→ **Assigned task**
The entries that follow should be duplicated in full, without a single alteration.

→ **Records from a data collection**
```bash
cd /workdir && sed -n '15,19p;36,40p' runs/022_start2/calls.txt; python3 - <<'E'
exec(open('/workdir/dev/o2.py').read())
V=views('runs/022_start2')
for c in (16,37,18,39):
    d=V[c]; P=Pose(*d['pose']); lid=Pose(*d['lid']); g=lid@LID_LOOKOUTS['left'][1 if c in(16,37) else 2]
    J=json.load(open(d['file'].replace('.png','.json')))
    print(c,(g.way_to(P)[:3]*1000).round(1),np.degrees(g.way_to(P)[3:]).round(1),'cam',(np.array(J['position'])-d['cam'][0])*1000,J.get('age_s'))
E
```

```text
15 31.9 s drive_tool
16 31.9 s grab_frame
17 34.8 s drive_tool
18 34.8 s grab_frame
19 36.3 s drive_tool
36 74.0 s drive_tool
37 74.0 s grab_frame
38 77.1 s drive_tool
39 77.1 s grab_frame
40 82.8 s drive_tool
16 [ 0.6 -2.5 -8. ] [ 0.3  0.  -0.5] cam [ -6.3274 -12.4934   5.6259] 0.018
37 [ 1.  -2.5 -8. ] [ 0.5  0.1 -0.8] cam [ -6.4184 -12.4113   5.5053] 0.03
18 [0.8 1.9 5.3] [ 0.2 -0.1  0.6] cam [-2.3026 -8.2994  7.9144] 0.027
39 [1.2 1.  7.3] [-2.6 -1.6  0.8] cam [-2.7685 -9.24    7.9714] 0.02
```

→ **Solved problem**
```bash
cd /workdir && sed -n '15,19p;36,40p' runs/022_start2/calls.txt; python3 - <<'E'
exec(open('/workdir/dev/o2.py').read())
V=views('runs/022_start2')
for c in (16,37,18,39):
    d=V[c]; P=Pose(*d['pose']); lid=Pose(*d['lid']); g=lid@LID_LOOKOUTS['left'][1 if c in(16,37) else 2]
    J=json.load(open(d['file'].replace('.png','.json')))
    print(c,(g.way_to(P)[:3]*1000).round(1),np.degrees(g.way_to(P)[3:]).round(1),'cam',(np.array(J['position'])-d['cam'][0])*1000,J.get('age_s'))
E
```

```text
15 31.9 s drive_tool
16 31.9 s grab_frame
17 34.8 s drive_tool
18 34.8 s grab_frame
19 36.3 s drive_tool
36 74.0 s drive_tool
37 74.0 s grab_frame
38 77.1 s drive_tool
39 77.1 s grab_frame
40 82.8 s drive_tool
16 [ 0.6 -2.5 -8. ] [ 0.3  0.  -0.5] cam [ -6.3274 -12.4934   5.6259] 0.018
37 [ 1.  -2.5 -8. ] [ 0.5  0.1 -0.8] cam [ -6.4184 -12.4113   5.5053] 0.03
18 [0.8 1.9 5.3] [ 0.2 -0.1  0.6] cam [-2.3026 -8.2994  7.9144] 0.027
39 [1.2 1.  7.3] [-2.6 -1.6  0.8] cam [-2.7685 -9.24    7.9714] 0.02
```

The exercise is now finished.